CASE is the use of automated tools to aid in the software development process.

CASE tools increase productivity

  • Full set of CASE tools is called a toolkit
  • CASE tools can handle variety of tasks
  • Create and integrate data flow diagrams   § Logical and physical design  § Generation of program code


Features and functions of CASE tools

  • Upper CASE. Describe and document business and application requirements.
  • Middle CASE. Develop detailed designs.
  • Lower CASE. Deal with the generation of program code and database definitions.



Organisations can acquire IT software through in-house development (bespoke) or they can purchase off-the-shelf (software package approach) packages.


  • Explain the relative merits and demerits of the software package approach in acquisition       of systems.        (12 marks)
  • What are the main reasons why a company would choose to buy a software package?

(5 marks)

  • What do you understand by the term prototype? What is the relevance of prototyping to       systems development?    (3 marks)


  • a) Advantages of the software package approach
  • Cost savings

The purchase of a software package is perceived as significantly cheaper than developing a bespoke alternative. In a bespoke system the cost of systems development is borne completely by the organisation commissioning the system. In a software package solution, the cost of the systems development is spread across all the potential purchasers of the system hence the reduced cost of purchase.


  • Time savings

The bespoke systems development needs to be tightly specified, designed, programmed and tested. This part of the lifecycle is very time-consuming and during this period requirements may change, so complicating the process even further. The software package is a product that already exists. It can be purchased and implemented almost immediately. There is no requirement for design, programming, unit and systems testing.


  • Quality benefits

The software package is a proven product that has undergone systems testing (in development) and user acceptance testing (by the users who have already bought and used the package). Hence the product should be relatively error-free, as well as fulfilling most of the functional requirements of the application.


  • Available documentation and training

In the software package approach the documentation can be inspected and evaluated before purchasing the product.

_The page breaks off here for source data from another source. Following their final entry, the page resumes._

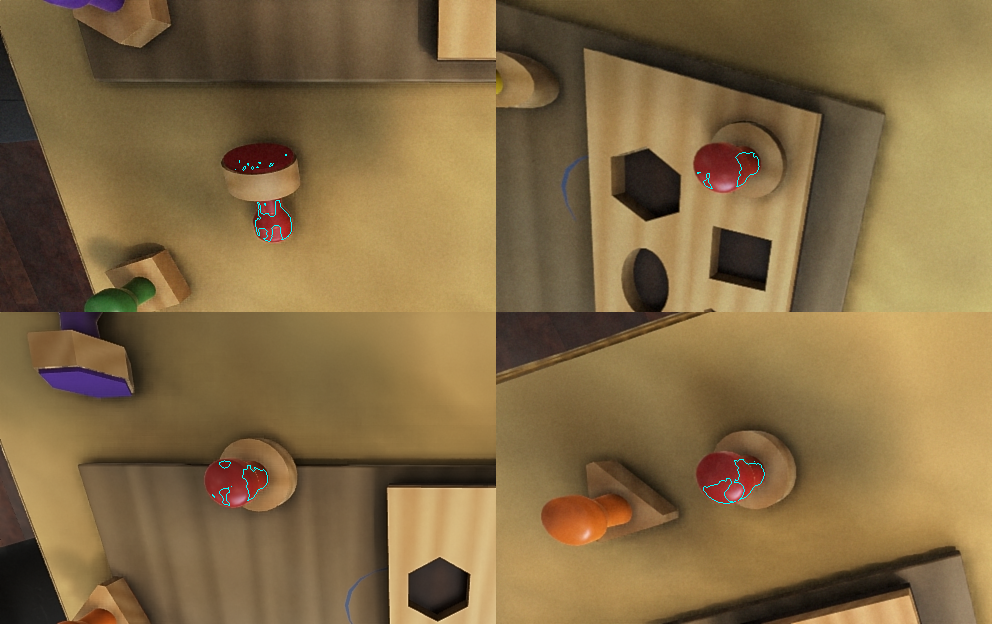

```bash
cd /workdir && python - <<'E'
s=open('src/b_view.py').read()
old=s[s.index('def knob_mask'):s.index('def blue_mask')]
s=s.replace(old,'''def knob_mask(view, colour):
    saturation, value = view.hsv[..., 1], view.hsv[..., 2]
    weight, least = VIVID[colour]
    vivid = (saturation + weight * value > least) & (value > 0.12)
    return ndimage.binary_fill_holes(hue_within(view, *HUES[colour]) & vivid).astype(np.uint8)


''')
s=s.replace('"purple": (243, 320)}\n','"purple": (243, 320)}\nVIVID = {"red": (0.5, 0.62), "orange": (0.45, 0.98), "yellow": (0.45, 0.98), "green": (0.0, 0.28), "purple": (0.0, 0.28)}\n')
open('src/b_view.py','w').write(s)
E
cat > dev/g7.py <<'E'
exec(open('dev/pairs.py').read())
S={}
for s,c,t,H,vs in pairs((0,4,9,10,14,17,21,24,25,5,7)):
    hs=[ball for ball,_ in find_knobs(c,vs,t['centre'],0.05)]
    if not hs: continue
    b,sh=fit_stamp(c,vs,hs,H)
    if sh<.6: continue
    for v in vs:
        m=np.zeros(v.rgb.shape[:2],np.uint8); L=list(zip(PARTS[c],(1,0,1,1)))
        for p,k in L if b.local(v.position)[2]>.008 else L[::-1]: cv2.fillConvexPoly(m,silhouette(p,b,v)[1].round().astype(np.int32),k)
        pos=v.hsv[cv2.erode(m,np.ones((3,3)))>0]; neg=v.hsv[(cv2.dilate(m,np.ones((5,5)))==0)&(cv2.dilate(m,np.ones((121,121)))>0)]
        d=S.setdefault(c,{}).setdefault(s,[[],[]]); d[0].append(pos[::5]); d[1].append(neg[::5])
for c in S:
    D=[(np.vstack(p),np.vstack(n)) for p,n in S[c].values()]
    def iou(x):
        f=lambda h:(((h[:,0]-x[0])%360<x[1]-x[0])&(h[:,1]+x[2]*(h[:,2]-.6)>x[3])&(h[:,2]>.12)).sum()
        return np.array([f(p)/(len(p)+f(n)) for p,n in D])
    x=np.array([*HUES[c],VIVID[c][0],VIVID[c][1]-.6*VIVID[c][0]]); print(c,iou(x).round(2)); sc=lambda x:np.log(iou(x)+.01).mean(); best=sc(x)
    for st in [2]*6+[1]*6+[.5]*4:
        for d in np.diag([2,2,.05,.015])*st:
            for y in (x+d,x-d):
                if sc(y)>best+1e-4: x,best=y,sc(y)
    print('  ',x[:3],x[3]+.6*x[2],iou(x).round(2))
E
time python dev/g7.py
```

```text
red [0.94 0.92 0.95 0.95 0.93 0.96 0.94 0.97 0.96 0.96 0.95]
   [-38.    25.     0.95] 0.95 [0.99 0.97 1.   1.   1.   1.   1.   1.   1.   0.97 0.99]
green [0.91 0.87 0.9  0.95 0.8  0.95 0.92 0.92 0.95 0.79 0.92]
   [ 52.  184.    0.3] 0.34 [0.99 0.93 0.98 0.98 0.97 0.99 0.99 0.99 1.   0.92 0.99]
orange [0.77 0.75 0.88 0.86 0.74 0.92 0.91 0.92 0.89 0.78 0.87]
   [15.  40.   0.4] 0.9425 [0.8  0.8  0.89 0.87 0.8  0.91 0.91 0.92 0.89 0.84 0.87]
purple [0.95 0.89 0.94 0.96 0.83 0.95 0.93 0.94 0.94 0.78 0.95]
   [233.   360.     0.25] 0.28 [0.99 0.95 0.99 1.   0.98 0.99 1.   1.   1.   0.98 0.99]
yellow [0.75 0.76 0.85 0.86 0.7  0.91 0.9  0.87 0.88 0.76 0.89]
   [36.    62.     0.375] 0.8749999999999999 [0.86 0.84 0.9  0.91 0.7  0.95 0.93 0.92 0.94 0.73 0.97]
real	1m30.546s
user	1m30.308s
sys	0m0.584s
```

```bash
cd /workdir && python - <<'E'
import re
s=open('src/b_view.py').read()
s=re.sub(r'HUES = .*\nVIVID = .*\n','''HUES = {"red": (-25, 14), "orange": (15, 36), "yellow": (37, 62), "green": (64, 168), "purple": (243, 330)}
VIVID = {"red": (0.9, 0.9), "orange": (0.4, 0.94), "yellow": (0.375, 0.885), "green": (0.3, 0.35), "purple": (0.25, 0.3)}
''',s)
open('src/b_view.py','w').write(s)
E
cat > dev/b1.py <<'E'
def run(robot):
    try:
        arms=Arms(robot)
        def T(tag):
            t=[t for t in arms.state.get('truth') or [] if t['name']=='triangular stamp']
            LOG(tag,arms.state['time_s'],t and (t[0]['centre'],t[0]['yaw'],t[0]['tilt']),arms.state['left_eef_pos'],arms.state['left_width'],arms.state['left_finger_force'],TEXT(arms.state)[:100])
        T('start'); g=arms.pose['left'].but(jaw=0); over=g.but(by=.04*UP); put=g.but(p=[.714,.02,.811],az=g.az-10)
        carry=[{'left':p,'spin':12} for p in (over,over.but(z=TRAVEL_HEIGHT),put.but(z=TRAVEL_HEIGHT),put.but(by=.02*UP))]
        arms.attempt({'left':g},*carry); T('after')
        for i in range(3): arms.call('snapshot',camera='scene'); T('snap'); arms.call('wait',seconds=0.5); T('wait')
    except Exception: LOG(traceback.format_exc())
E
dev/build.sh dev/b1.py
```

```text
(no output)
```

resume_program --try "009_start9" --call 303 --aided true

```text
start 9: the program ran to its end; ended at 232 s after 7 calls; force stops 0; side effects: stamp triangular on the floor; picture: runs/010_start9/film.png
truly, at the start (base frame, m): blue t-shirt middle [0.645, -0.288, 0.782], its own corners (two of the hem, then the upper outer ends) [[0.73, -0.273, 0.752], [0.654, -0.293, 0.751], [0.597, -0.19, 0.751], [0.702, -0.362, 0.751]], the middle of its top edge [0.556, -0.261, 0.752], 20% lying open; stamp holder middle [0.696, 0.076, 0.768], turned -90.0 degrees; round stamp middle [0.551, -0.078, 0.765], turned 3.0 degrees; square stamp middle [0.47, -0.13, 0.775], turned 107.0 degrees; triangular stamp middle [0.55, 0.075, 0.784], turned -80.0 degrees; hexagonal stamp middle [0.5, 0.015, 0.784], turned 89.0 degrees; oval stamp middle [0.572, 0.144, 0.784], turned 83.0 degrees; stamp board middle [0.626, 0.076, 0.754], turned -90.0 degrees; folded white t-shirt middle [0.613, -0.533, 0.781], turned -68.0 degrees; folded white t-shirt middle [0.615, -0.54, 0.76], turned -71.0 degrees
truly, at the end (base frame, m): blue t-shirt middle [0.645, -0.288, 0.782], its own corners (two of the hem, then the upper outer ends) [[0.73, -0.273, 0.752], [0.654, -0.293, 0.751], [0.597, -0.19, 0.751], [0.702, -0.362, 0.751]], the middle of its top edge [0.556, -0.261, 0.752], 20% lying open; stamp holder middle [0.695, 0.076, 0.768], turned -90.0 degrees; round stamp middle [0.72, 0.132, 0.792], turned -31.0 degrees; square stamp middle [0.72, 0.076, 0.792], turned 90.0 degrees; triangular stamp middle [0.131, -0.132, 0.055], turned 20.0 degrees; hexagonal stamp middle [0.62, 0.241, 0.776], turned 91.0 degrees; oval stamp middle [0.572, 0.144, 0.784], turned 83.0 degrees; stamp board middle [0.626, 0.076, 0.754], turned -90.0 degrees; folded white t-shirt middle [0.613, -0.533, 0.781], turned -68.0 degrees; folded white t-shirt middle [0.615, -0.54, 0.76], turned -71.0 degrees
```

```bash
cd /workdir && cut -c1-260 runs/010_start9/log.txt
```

The documents (such as user manuals and HELP systems) are usually of high quality because they represent an important part of the selling process. In contrast, the documentation supporting a bespoke systems development is not available until very late in the lifecycle and is often subcontracted to users who do not have the time to do the job properly.


Training: Prospective purchasers can attend a course prior to buying the product and so further evaluate the suitability of the package. Similarly, economies of scale allow the software vendors to produce and provide high quality training courses, supported by professional trainers, at a relatively cheap price.


  • Organised maintenance and enhancement

Software products are usually supported by a formal maintenance agreement.

Although this agreement costs money, it usually provides:

  •    Unlimited access to a help desk, where experts can sort out user problems;

Upgrades to the software that correct known faults and also include new functionality   defined and agreed with the user community.


The cost of this support and enhancement is again spread across a number of users and so can be offered relatively cheaply to each individual customer.


  • Try before you buy

This entails the ability to examine the product in detail before purchasing it. This is clearly not possible in the bespoke approach to systems development where the product is not ready until the end of the project. The evaluation of the package can be assisted if it can be borrowed (or rented) for a trial period and used in the target hardware and software environment. This can be supplemented by visits to actual users (reference sites) where the operation of the package can be observed and user comments and experiences documented.


Disadvantages of the software package approach.

  • Ownership

In the bespoke systems development approach, the ownership of the software usually resides with the purchaser – the customer, not the supplier. This is particularly clear if the development is undertaken ‗in-house‘, because the ownership of the code clearly resides with the organisation, not the IT department or individual programmers. Even if an external software house produces the code, the contract usually specifies that the source code belongs to the commissioning

            agent (the customer) and not the supplier.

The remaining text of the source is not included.